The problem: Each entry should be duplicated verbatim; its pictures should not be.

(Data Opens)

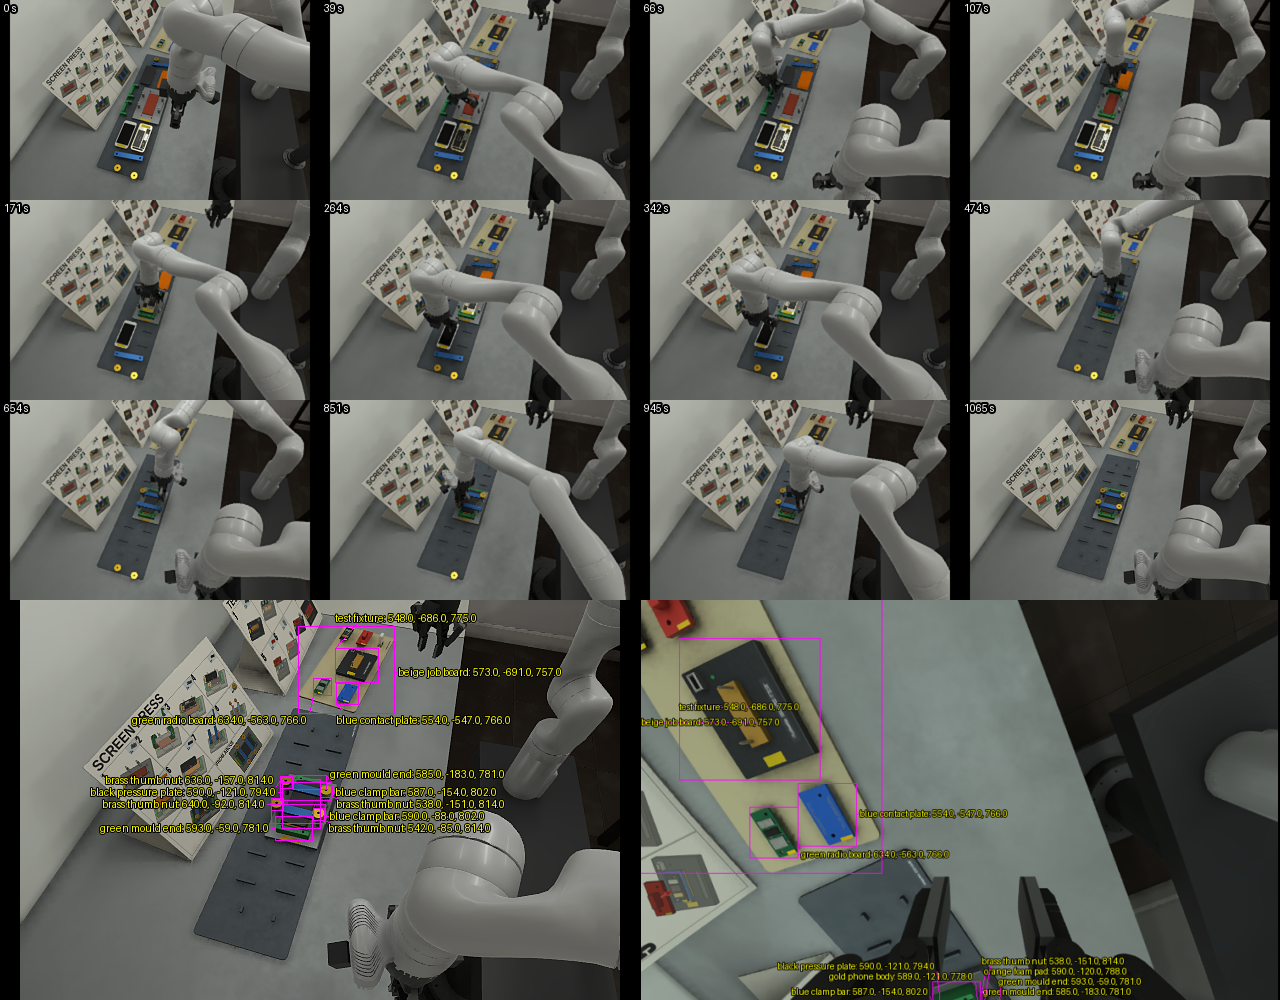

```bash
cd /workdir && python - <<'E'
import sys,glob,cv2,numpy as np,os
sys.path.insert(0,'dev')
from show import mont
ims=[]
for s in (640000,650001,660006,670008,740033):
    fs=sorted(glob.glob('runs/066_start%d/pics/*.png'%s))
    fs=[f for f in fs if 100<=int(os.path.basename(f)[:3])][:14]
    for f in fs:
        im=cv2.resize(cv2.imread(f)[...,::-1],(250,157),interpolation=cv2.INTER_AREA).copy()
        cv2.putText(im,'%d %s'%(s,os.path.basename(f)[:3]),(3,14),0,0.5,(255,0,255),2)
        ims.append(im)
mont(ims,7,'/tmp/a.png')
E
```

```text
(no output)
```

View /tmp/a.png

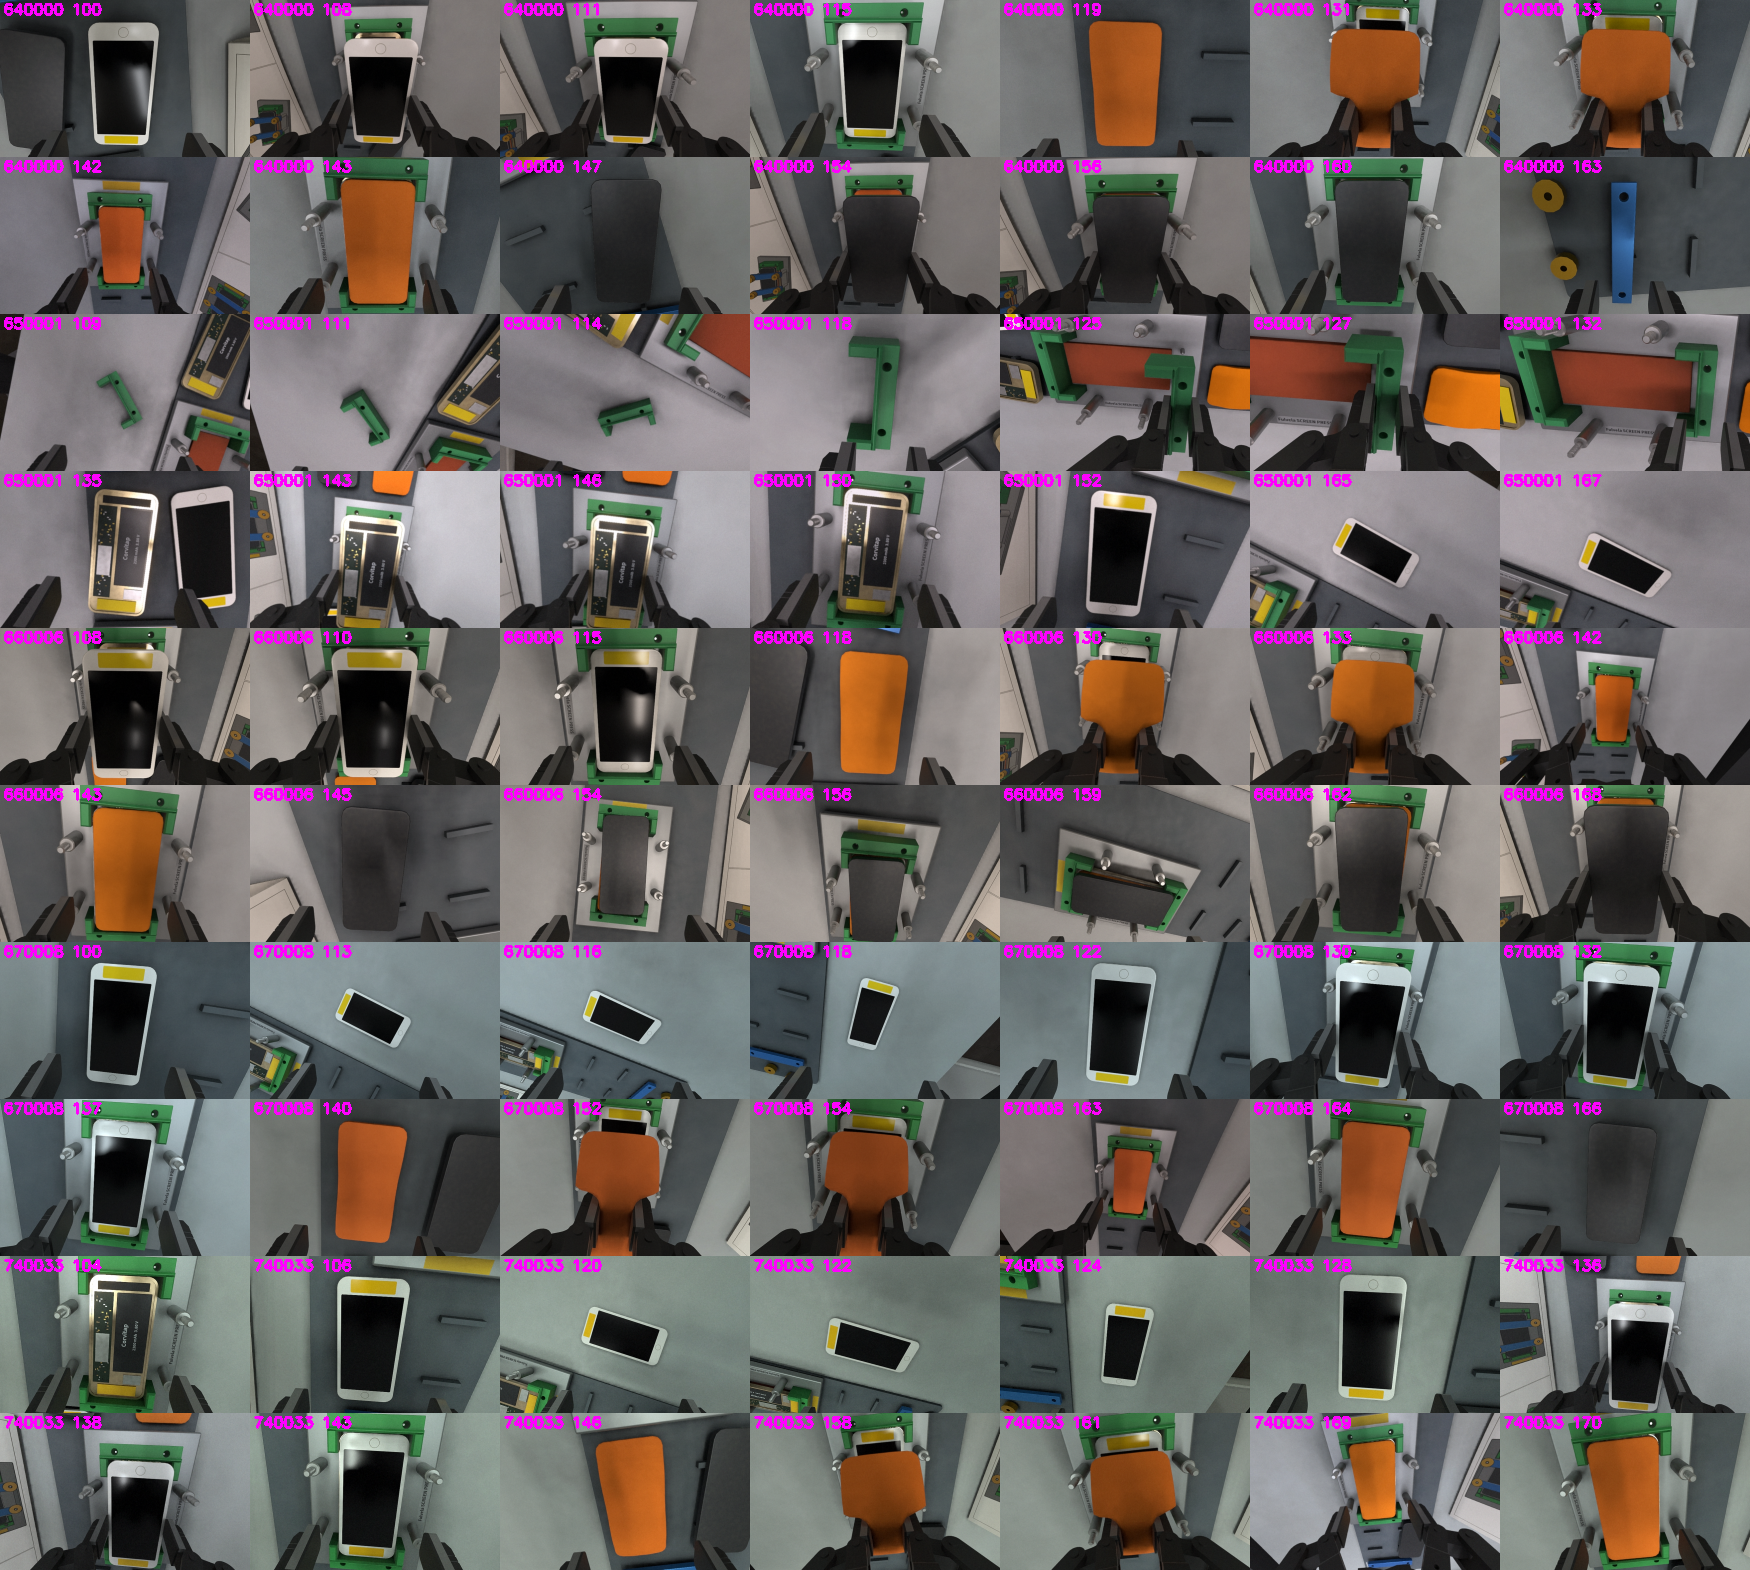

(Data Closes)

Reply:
```bash
cd /workdir && python - <<'E'
import sys,glob,cv2,numpy as np,os
sys.path.insert(0,'dev')
from show import mont
ims=[]
for s in (640000,650001,660006,670008,740033):
    fs=sorted(glob.glob('runs/066_start%d/pics/*.png'%s))
    fs=[f for f in fs if 100<=int(os.path.basename(f)[:3])][:14]
    for f in fs:
        im=cv2.resize(cv2.imread(f)[...,::-1],(250,157),interpolation=cv2.INTER_AREA).copy()
        cv2.putText(im,'%d %s'%(s,os.path.basename(f)[:3]),(3,14),0,0.5,(255,0,255),2)
        ims.append(im)
mont(ims,7,'/tmp/a.png')
E
```

```text
(no output)
```

View /tmp/a.png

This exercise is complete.